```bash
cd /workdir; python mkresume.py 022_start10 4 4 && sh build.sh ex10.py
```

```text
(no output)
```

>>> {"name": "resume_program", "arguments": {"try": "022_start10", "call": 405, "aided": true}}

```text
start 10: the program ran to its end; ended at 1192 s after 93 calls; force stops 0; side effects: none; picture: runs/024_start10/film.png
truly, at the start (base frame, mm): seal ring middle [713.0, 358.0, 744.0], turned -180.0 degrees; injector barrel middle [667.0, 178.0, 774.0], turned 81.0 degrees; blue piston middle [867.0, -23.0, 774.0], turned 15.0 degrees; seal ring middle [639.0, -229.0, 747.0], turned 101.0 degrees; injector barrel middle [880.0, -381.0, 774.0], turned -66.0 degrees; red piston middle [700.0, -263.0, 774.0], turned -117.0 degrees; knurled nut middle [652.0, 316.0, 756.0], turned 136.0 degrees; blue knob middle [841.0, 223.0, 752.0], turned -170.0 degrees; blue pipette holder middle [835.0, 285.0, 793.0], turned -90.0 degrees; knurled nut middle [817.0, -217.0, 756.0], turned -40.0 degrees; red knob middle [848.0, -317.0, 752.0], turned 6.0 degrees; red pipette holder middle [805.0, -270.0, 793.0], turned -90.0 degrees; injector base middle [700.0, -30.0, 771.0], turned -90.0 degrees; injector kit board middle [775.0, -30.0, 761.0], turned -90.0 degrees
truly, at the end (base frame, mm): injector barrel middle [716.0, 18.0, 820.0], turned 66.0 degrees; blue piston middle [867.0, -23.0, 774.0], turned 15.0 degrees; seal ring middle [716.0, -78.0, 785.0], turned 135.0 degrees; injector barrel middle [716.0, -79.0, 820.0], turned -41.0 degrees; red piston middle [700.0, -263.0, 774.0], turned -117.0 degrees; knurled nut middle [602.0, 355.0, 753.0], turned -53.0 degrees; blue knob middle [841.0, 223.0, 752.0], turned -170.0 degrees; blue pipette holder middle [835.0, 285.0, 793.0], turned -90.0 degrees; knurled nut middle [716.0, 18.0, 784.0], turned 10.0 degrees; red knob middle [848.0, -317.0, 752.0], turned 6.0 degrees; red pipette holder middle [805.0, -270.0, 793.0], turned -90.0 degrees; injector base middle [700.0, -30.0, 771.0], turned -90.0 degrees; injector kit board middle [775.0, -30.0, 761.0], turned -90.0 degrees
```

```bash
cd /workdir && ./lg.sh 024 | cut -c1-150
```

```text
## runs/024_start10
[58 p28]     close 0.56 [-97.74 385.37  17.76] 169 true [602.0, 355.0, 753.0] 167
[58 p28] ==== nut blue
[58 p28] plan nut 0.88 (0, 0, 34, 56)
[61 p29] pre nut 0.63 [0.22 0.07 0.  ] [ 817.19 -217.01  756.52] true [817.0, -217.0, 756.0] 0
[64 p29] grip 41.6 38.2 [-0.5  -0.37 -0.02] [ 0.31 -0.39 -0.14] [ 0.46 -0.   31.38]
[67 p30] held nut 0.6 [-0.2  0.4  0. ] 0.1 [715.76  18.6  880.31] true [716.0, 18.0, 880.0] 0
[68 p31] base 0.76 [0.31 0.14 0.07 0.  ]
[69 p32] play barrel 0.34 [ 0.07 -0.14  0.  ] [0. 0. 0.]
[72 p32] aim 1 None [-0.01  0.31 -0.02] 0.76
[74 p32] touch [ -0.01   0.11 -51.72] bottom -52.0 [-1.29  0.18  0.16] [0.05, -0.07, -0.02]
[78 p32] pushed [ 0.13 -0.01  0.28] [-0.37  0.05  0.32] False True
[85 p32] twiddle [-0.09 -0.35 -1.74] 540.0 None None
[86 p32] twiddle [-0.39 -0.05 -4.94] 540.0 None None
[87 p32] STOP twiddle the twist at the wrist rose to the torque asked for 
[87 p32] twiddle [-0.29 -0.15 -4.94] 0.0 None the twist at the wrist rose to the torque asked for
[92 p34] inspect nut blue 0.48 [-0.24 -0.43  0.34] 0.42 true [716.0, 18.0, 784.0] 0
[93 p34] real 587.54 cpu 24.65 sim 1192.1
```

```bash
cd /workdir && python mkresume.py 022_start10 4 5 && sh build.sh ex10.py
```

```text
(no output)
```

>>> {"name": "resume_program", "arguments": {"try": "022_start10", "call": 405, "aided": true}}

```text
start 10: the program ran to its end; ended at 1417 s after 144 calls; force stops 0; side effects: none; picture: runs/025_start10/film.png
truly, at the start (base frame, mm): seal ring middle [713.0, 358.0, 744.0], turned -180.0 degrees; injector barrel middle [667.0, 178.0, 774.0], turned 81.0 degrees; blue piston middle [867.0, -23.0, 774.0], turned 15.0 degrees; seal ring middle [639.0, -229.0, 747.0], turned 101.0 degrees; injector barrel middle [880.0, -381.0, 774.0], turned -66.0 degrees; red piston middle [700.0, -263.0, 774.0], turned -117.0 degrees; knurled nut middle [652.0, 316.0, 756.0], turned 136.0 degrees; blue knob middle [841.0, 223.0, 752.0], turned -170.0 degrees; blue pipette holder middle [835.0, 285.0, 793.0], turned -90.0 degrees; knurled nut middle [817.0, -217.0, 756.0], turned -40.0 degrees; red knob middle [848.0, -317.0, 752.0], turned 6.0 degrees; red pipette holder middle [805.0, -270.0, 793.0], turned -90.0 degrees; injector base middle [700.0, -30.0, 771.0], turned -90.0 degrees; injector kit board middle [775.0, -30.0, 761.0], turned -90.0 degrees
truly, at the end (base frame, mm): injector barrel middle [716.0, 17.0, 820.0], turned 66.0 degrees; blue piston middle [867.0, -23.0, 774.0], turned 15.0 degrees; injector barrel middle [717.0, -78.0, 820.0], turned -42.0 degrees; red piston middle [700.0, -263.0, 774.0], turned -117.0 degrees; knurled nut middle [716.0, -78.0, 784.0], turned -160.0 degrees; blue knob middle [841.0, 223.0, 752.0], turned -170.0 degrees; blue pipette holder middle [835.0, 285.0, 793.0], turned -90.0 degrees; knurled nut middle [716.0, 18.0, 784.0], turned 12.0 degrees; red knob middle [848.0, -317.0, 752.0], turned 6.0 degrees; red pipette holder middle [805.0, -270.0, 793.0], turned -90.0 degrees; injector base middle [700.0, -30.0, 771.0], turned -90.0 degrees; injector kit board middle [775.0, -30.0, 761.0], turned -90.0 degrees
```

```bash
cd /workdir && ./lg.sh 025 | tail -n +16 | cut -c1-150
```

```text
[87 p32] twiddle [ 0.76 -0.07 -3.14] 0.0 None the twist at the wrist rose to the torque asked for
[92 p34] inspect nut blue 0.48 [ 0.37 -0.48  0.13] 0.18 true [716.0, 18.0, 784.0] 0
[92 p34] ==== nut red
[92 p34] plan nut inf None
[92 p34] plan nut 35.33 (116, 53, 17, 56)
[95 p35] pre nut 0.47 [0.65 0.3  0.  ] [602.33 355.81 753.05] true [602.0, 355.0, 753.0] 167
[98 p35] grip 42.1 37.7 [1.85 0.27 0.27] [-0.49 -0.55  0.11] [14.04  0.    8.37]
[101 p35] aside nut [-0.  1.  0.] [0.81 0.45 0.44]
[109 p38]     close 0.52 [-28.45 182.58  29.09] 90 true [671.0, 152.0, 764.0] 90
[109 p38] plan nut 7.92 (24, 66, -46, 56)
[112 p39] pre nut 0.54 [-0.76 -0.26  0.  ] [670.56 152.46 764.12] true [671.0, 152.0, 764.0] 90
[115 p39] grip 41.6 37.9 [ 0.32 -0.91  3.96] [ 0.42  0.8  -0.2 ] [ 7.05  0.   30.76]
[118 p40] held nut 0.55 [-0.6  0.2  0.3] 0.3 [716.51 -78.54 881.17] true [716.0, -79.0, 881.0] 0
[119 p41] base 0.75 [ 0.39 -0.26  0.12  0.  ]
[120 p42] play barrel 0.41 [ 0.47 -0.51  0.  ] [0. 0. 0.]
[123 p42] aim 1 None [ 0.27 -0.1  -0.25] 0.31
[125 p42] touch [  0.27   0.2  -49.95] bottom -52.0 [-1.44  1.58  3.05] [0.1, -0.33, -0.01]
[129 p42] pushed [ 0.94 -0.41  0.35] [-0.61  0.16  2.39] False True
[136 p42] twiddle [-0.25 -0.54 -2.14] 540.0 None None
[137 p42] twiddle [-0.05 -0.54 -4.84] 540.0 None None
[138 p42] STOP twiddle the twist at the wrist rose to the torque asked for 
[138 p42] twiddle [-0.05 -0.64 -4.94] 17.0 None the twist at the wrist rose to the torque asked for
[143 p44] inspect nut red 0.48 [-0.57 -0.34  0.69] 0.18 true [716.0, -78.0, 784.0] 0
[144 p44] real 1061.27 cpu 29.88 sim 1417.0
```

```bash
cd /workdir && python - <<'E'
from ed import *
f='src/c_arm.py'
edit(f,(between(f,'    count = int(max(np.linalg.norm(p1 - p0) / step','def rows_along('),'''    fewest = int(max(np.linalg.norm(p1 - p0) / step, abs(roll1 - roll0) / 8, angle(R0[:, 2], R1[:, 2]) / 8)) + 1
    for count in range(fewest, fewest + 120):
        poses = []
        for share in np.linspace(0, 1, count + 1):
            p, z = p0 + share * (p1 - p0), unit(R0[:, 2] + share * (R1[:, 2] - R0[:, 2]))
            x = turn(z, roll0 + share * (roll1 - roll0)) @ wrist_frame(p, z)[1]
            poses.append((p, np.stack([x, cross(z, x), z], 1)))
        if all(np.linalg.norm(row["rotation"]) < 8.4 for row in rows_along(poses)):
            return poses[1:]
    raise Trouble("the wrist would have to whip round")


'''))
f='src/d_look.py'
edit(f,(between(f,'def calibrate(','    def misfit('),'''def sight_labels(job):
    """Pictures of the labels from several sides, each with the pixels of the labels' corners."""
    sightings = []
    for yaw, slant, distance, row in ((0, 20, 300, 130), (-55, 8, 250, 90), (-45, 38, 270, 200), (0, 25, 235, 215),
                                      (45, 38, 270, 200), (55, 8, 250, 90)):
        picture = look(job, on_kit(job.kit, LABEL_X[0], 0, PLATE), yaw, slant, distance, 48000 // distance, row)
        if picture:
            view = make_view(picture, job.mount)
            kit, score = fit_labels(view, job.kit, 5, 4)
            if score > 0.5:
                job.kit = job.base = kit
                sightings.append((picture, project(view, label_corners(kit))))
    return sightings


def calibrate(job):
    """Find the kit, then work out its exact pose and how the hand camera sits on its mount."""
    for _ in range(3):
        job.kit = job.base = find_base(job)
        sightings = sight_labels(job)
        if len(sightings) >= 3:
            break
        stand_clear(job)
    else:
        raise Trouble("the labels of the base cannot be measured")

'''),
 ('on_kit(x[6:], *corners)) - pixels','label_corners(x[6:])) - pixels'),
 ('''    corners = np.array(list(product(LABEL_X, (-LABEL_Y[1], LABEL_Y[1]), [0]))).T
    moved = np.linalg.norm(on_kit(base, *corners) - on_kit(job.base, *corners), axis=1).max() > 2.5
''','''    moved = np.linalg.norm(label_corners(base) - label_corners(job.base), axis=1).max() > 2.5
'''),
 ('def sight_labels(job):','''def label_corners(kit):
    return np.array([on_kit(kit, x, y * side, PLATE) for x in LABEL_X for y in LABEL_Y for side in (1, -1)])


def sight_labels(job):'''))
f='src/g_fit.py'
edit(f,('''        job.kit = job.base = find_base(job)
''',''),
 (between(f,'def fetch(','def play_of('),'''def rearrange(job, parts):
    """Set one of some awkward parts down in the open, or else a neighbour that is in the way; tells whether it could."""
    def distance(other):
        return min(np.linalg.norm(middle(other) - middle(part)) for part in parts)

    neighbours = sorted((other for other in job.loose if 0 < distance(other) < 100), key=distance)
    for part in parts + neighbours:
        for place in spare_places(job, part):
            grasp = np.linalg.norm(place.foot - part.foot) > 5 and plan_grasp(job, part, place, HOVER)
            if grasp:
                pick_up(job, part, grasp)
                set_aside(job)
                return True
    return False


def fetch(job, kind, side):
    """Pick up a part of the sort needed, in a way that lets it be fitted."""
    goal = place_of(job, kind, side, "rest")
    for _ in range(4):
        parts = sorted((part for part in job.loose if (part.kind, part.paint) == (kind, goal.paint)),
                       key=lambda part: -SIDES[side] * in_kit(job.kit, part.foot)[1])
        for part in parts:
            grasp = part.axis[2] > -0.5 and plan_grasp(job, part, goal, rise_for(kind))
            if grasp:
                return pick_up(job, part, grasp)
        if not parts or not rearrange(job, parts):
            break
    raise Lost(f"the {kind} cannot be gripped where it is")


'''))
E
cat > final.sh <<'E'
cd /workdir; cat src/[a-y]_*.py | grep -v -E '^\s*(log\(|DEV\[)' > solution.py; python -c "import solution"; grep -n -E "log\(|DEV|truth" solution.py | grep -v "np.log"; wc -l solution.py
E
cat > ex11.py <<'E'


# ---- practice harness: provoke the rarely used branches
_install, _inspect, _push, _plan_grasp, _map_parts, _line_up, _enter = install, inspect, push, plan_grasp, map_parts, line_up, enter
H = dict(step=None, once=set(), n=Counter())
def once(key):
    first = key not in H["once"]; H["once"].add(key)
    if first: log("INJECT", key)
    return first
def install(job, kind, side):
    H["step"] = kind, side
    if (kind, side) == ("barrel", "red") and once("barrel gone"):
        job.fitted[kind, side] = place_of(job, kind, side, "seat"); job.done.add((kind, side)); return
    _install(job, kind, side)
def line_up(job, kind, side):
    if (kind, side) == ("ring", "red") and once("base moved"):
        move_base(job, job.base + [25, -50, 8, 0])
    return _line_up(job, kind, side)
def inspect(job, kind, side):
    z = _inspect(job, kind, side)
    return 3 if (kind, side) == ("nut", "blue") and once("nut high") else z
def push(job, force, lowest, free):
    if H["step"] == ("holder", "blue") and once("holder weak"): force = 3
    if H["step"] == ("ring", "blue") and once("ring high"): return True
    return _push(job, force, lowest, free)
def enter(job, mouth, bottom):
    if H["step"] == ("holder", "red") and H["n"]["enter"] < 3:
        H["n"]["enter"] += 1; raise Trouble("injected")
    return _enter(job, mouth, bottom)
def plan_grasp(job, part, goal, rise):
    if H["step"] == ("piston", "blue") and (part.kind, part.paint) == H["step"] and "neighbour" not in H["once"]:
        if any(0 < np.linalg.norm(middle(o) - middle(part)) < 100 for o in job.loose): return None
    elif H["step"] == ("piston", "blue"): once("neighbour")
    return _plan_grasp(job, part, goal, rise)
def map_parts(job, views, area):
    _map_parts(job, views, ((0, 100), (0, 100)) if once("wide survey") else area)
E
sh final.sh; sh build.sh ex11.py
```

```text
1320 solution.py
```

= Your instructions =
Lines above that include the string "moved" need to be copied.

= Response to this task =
    moved = np.linalg.norm(on_kit(base, *corners) - on_kit(job.base, *corners), axis=1).max() > 2.5
''','''    moved = np.linalg.norm(label_corners(base) - label_corners(job.base), axis=1).max() > 2.5
    if (kind, side) == ("ring", "red") and once("base moved"):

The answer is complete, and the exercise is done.